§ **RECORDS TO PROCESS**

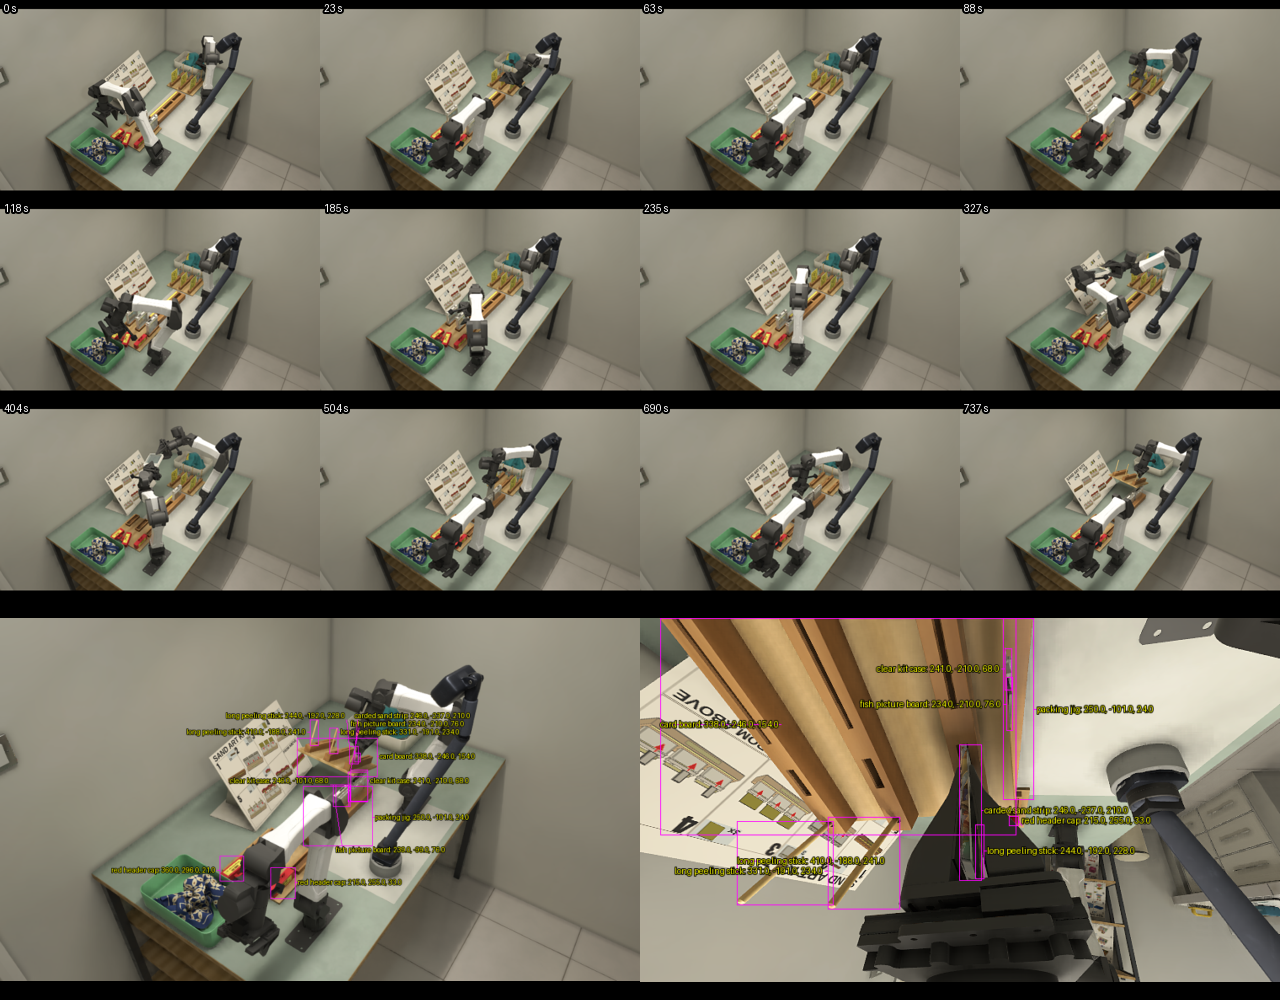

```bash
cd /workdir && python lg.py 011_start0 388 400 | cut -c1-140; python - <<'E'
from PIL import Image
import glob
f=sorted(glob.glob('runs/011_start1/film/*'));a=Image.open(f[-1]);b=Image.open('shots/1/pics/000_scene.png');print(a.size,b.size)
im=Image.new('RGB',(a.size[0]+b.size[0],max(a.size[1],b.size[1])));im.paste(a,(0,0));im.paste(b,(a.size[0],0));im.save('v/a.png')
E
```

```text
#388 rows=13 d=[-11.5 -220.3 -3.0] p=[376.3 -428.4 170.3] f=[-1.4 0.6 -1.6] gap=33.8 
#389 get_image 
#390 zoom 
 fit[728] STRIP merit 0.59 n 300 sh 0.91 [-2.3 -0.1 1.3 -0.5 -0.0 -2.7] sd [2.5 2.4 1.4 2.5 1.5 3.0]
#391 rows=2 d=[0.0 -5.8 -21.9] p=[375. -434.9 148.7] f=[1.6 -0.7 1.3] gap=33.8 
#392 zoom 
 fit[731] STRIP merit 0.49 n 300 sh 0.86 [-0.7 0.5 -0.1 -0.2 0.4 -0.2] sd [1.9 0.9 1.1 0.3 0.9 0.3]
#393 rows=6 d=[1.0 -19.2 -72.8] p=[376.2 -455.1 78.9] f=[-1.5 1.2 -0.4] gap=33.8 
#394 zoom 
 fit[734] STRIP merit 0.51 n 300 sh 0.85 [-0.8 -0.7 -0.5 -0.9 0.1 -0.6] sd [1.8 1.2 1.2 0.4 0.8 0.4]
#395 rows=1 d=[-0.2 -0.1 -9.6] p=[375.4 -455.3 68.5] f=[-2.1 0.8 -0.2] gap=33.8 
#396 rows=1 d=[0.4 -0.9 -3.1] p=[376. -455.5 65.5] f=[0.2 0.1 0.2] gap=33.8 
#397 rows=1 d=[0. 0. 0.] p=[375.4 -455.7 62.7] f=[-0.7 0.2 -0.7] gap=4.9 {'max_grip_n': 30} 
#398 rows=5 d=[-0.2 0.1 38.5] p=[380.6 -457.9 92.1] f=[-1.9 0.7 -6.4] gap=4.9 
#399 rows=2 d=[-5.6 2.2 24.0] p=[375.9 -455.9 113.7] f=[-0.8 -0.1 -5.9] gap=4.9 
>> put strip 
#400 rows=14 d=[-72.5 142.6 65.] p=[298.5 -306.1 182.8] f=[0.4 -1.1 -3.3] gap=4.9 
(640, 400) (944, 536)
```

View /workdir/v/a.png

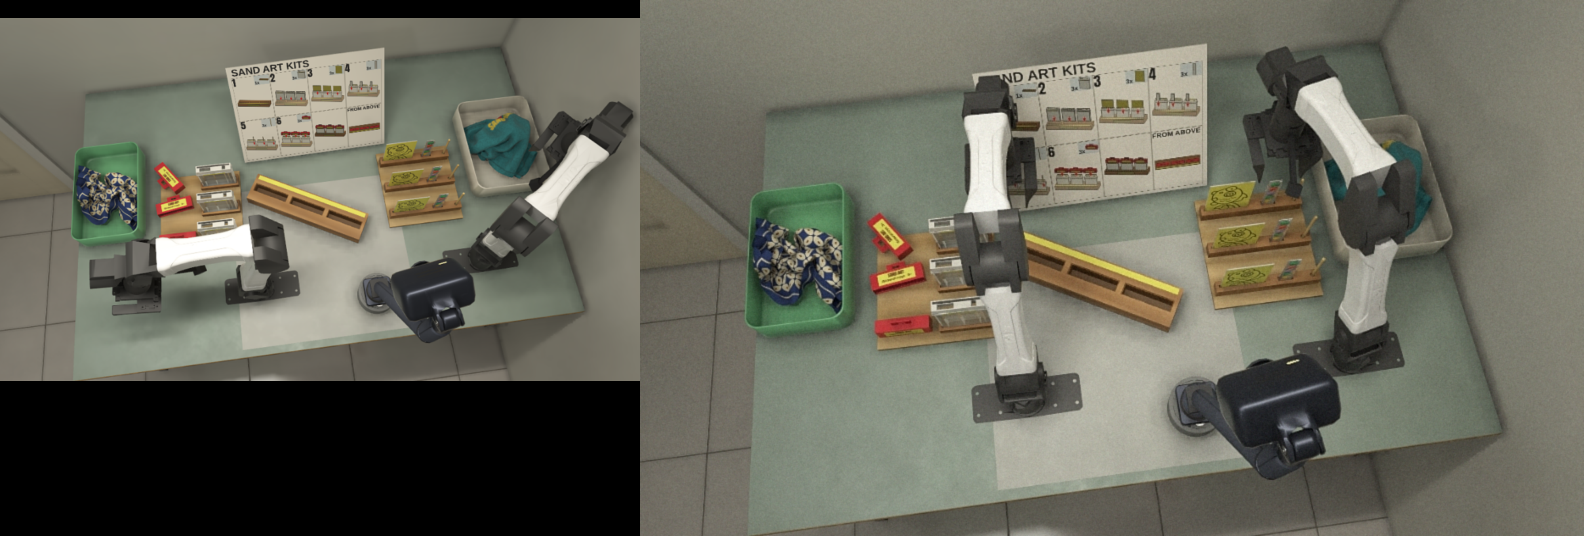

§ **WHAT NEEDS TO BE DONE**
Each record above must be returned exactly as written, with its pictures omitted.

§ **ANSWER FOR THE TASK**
```bash
cd /workdir && python lg.py 011_start0 388 400 | cut -c1-140; python - <<'E'
from PIL import Image
import glob
f=sorted(glob.glob('runs/011_start1/film/*'));a=Image.open(f[-1]);b=Image.open('shots/1/pics/000_scene.png');print(a.size,b.size)
im=Image.new('RGB',(a.size[0]+b.size[0],max(a.size[1],b.size[1])));im.paste(a,(0,0));im.paste(b,(a.size[0],0));im.save('v/a.png')
E
```

```text
#388 rows=13 d=[-11.5 -220.3 -3.0] p=[376.3 -428.4 170.3] f=[-1.4 0.6 -1.6] gap=33.8 
#389 get_image 
#390 zoom 
 fit[728] STRIP merit 0.59 n 300 sh 0.91 [-2.3 -0.1 1.3 -0.5 -0.0 -2.7] sd [2.5 2.4 1.4 2.5 1.5 3.0]
#391 rows=2 d=[0.0 -5.8 -21.9] p=[375. -434.9 148.7] f=[1.6 -0.7 1.3] gap=33.8 
#392 zoom 
 fit[731] STRIP merit 0.49 n 300 sh 0.86 [-0.7 0.5 -0.1 -0.2 0.4 -0.2] sd [1.9 0.9 1.1 0.3 0.9 0.3]
#393 rows=6 d=[1.0 -19.2 -72.8] p=[376.2 -455.1 78.9] f=[-1.5 1.2 -0.4] gap=33.8 
#394 zoom 
 fit[734] STRIP merit 0.51 n 300 sh 0.85 [-0.8 -0.7 -0.5 -0.9 0.1 -0.6] sd [1.8 1.2 1.2 0.4 0.8 0.4]
#395 rows=1 d=[-0.2 -0.1 -9.6] p=[375.4 -455.3 68.5] f=[-2.1 0.8 -0.2] gap=33.8 
#396 rows=1 d=[0.4 -0.9 -3.1] p=[376. -455.5 65.5] f=[0.2 0.1 0.2] gap=33.8 
#397 rows=1 d=[0. 0. 0.] p=[375.4 -455.7 62.7] f=[-0.7 0.2 -0.7] gap=4.9 {'max_grip_n': 30} 
#398 rows=5 d=[-0.2 0.1 38.5] p=[380.6 -457.9 92.1] f=[-1.9 0.7 -6.4] gap=4.9 
#399 rows=2 d=[-5.6 2.2 24.0] p=[375.9 -455.9 113.7] f=[-0.8 -0.1 -5.9] gap=4.9 
>> put strip 
#400 rows=14 d=[-72.5 142.6 65.] p=[298.5 -306.1 182.8] f=[0.4 -1.1 -3.3] gap=4.9 
(640, 400) (944, 536)
```

View /workdir/v/a.png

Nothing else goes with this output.